Figure from: Liquid Biopsy, Lone SN, et al. Molecular Cancer 21, 79 (2022). Used under the Creative Commons license: creativecommons.org/licenses/by/4.0/
What Is Liquid Biopsy and How Can It Help Our Patients?
Liquid biopsy is a relatively new diagnostic modality that uses blood, urine, or other biological fluids to detect cells, nucleic acids, or other cellular components.
Oncologists can use this tool to detect circulating tumor cells (CTCs), cell-free DNA (cfDNA), and exosomes. Circulating tumor cells are intact cells that have separated from the primary tumor and are found in circulating blood. cfDNA is degraded DNA fragments that are released into the blood as a result of apoptosis or necrosis. Exosomes are vesicles secreted by cells to allow cellular communication and to transport molecules such as proteins.
What Could Liquid Biopsy Tell You?
Liquid biopsy may serve as a prognostic indicator for some cancers. The presence of cfDNA or CTCs may be associated with increased tumor burden, aggressiveness, and decreased time to relapse. It may also be used to help monitor response to treatment and be an early marker for tumor recurrence or resistance to treatment. In humans, liquid biopsy can help guide targeted or personalized therapies. There are many benefits as well as limitations to liquid biopsy (see table below).
|Earlier diagnosis||Concentrations in blood are very low, requires specialized techniques and 7-9 mls of blood|
|Less invasive||Less effective for early and localized disease|
|Less costly (depending on local market)||False positives|
|Easily repeated/can be used for monitoring||Not sensitive if more than one tumor type present|
|Can assess tumor heterogeneity||Does not give information about tumor microenvironment or architecture|
|Good for tumors that cannot be biopsied||Targeting therapies are lacking in veterinary medicine|
Should You Incorporate This Tool into Your Practice?
Liquid biopsy has recently become available in veterinary medicine. The most widely available test is OncoK9 liquid biopsy from PetDx. This test is only available at Idexx and Antech. It is not offered at the University of Illinois Veterinary Diagnostic Laboratory.
Our Cancer Care Clinic does not currently use this test because it is still early in development. The OncoK9 screening test requires a test kit provided from the company or lab (available at Idexx and Antech).
The test has primarily been marketed to general practitioners as a screening tool for senior dogs or high-risk breeds, with the goal of early cancer detection to extend the pet’s survival. It is most sensitive for the detection of lymphoma, hemangiosarcoma, and osteosarcoma, all of which are usually diagnosed through standard procedures. Other cancer types can be detected, though these can vary.
The test has demonstrated sensitivity of 85.4% across the three cancers listed above, which are among the most aggressive canine cancers. The test has a specificity of 98.5%, which corresponds to a false positive rate of just 1.5%.
While the test is sometimes less costly than a biopsy with histopathology or imaging, the annual cost for screening should be considered.
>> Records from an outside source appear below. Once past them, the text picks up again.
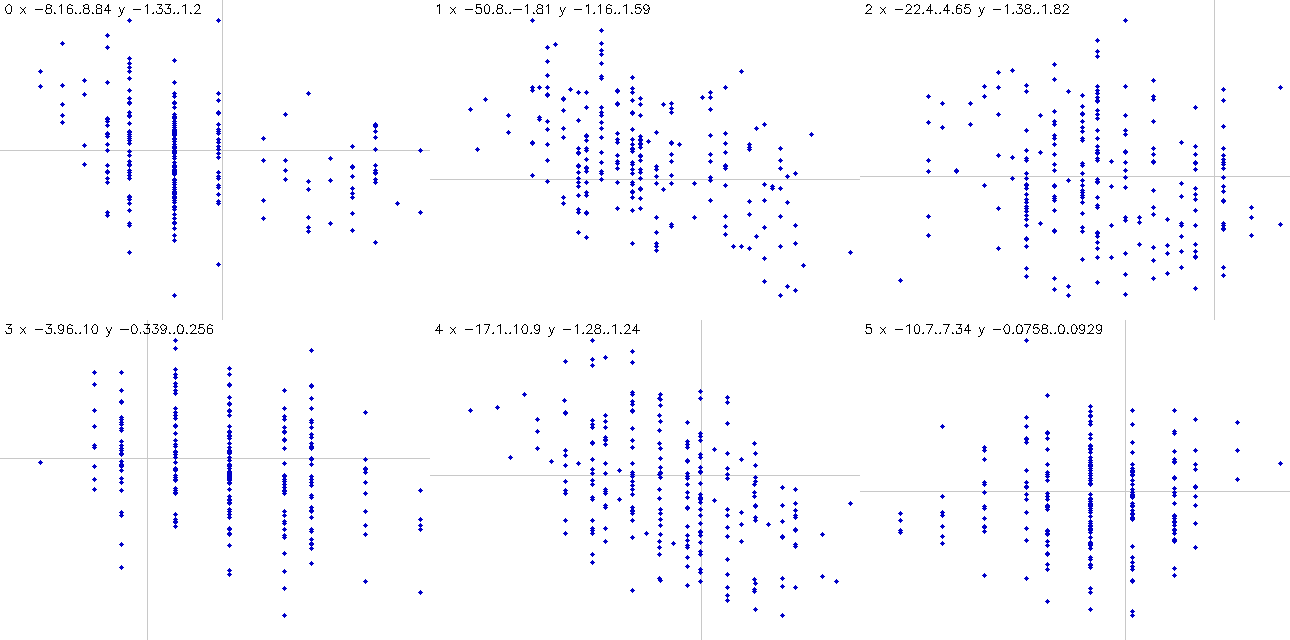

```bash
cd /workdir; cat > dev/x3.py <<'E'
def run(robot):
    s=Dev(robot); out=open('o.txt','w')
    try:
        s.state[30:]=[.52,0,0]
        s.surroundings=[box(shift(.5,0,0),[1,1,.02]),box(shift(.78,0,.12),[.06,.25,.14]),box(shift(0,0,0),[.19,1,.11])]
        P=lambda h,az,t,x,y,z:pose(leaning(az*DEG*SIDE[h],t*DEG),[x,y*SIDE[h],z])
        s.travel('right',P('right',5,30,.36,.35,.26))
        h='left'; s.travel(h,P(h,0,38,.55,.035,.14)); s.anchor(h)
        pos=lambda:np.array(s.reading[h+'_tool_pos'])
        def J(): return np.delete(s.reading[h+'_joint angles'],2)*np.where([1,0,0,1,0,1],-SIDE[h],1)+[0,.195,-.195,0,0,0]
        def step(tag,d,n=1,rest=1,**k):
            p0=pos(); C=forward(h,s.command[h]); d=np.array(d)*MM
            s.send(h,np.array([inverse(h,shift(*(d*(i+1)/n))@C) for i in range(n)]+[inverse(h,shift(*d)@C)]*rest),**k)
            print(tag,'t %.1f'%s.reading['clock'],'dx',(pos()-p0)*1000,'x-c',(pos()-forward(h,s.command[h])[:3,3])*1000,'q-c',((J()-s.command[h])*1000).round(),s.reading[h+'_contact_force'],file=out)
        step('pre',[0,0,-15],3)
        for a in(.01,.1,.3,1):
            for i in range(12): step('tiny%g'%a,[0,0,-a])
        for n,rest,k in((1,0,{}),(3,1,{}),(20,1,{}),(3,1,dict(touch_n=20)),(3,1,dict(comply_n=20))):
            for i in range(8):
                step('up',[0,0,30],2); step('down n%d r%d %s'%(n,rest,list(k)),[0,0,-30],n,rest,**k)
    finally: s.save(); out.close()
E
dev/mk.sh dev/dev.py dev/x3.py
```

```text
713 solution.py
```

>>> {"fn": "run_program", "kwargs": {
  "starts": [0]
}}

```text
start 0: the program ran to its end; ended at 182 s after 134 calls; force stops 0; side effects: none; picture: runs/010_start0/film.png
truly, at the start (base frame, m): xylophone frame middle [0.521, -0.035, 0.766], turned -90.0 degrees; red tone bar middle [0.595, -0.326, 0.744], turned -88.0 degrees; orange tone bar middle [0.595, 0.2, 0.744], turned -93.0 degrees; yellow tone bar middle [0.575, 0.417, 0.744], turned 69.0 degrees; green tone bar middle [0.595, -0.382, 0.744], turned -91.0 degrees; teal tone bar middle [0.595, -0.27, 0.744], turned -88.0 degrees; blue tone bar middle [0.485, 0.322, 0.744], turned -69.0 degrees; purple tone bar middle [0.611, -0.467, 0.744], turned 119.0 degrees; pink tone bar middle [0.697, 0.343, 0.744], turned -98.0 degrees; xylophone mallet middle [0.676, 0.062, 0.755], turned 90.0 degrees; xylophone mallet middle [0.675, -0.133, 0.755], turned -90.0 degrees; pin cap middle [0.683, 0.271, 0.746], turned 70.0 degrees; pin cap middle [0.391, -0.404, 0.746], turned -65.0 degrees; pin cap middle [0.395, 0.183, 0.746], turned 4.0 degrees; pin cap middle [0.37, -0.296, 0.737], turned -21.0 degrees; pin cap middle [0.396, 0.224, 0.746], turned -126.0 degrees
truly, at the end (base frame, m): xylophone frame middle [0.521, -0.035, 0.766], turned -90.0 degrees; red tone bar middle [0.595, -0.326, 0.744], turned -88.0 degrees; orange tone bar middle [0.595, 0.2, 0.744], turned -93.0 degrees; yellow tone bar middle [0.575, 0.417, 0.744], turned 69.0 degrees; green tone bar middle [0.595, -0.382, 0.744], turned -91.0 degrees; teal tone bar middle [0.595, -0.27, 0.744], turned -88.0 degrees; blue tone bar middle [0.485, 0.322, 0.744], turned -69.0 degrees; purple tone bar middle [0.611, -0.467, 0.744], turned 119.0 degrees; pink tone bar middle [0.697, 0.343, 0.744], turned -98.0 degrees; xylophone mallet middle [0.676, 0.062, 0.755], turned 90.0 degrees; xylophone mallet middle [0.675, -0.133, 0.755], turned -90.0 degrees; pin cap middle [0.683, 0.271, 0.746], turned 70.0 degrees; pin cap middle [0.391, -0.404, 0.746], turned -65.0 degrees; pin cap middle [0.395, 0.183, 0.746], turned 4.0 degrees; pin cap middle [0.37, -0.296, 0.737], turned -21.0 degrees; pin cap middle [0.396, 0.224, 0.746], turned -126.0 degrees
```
If used as a screening test and cancer signal is detected, practitioners should be ready to discuss what to do with the results and what it could mean for the patient.
The next step would be full staging (lab work, 3 view chest radiographs, and abdominal ultrasound/aspirates) to find and diagnose the tumor, if present. If no tumor is detected after these additional tests, the company recommends a full body CT scan for an otherwise healthy patient in which a cancer signal was detected.
Molecular tests such as these should not be used alone, rather to complement a good physical exam, history, owner’s observations, routine diagnostics, and consultation with specialists. Liquid biopsy may be one piece of the diagnostic puzzle, and having more pieces of information may provide a more accurate picture.
It remains unclear how liquid biopsy will fit into cancer detection in general practice. It may come to serve a useful purpose in confirming an elusive diagnosis or monitoring tumor recurrence after treatment. Research is currently ongoing to evaluate these and other uses.
• Lone SN, Nisar S, Masoodi T, et al. Liquid biopsy: a step closer to transform diagnosis, prognosis and future of cancer treatments. Mol Cancer 21, 79 (2022).
• Palmirotta R, Lovero D, Cafforio P, et al. Liquid biopsy of cancer: a multimodal diagnostic tool in clinical oncology. Ther Adv Med Oncol. 2018.
• Flory A, Kruglyak KM, Tynan JA, McLennan LM, Rafalko JM, Fiaux PC, et al. (2022) Clinical validation of a next-generation sequencing based multi-cancer early detection “liquid biopsy” blood test in over 1,000 dogs using an independent testing set: The CANcer Detection in Dogs (CANDiD) study. PLoS ONE 17(4): e0266623.